8月9日(土)には絵を描いた中島加名のトークイベントがあり、本物のミズクラゲや海の生き物が「おでかけえのすい」(テラスモール湘南)でご覧いただけます。
越前市出身 絵本作家かこさん、未来託す思い
複製原画、下絵でたどる
静かで涼やかな会場で絵に見入る方々の姿が印象的な藤沢市アートスペースでの「かこさとし作品展 〜これまでの100年、そして未来へ〜」について、福井新聞文化面で2025年7月30日に紹介されました。

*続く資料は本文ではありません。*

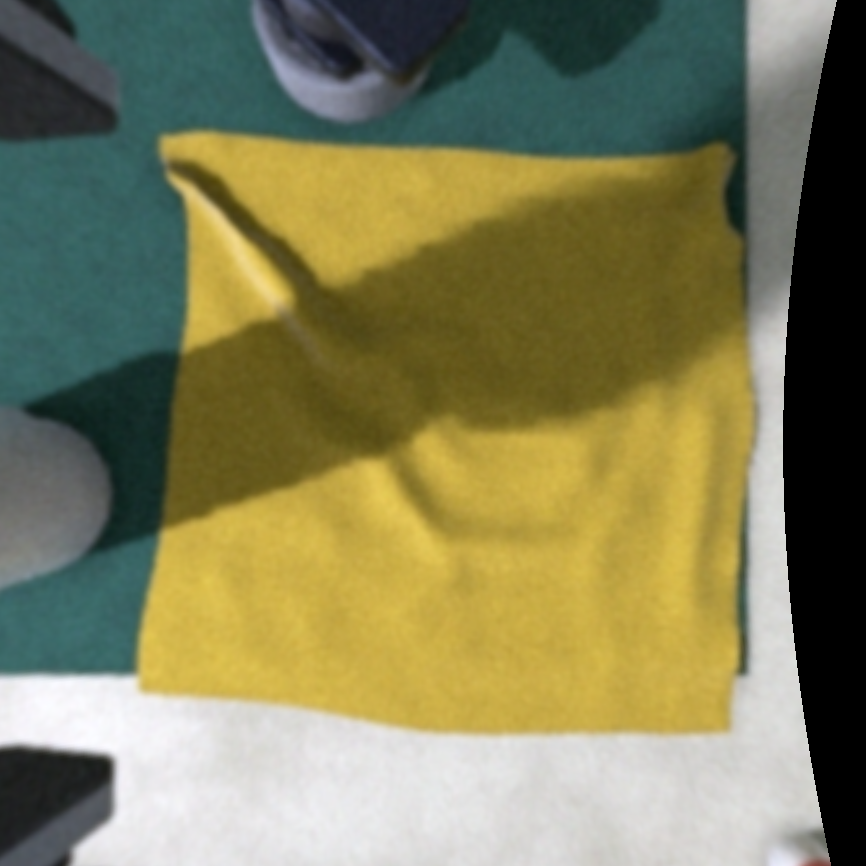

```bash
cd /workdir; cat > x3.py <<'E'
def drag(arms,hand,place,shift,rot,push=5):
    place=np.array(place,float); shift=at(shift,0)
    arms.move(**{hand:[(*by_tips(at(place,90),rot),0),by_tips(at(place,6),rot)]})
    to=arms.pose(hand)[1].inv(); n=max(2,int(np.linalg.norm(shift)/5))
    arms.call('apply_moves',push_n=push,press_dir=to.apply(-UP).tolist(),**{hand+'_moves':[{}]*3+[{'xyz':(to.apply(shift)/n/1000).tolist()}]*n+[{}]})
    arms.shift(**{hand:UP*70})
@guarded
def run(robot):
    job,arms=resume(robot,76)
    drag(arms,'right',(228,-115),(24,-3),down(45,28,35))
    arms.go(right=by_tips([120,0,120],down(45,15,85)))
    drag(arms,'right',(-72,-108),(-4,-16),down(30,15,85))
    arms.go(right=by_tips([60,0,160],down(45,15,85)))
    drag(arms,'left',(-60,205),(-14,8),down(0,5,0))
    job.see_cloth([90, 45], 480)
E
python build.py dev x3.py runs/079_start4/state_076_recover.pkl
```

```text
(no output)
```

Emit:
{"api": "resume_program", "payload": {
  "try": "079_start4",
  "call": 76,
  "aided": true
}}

紙面には、初公開『くらげのパポちゃん』の絵を見る来場者の方の写真も掲載され、本展示の構成やそこに込められた思いを説明、「かこが歩んできた100年を絵本で振り返り、未来について考える夏にしてほしい」というメッセージを結びに伝えていただきました。
2025年7月30日 福井新聞 かこさとし作品展
展示会に設けられている越前市情報コーナー
スタンプラリーも実施中。ゆったりした時間が流れる越前市を訪れてみませんか。
かこさとしが20代半ば川崎セツルメント(ボランティア)活動を始めた頃、毎週日曜日には南武線の鹿島田駅で降り、徒歩で古市場(ふるいちば)第2公園、通称三角ひろばに向かいました。
駅前の道は雨が降るとぬかるむ中、子どもたちが絵を描いたり、ガリ版刷りの新聞に使う藁半紙を駅前のお店で買い求めて、毎週日曜日、加古自身が借りていた小さな貸家に通いました。
そのお店が現在の鹿島田駅前にある「北野書店」さんです。店さきにはそんなゆかりを伝える看板もありますし、お店近くには三角ひろばの場所を示す区の案内プレートもあります。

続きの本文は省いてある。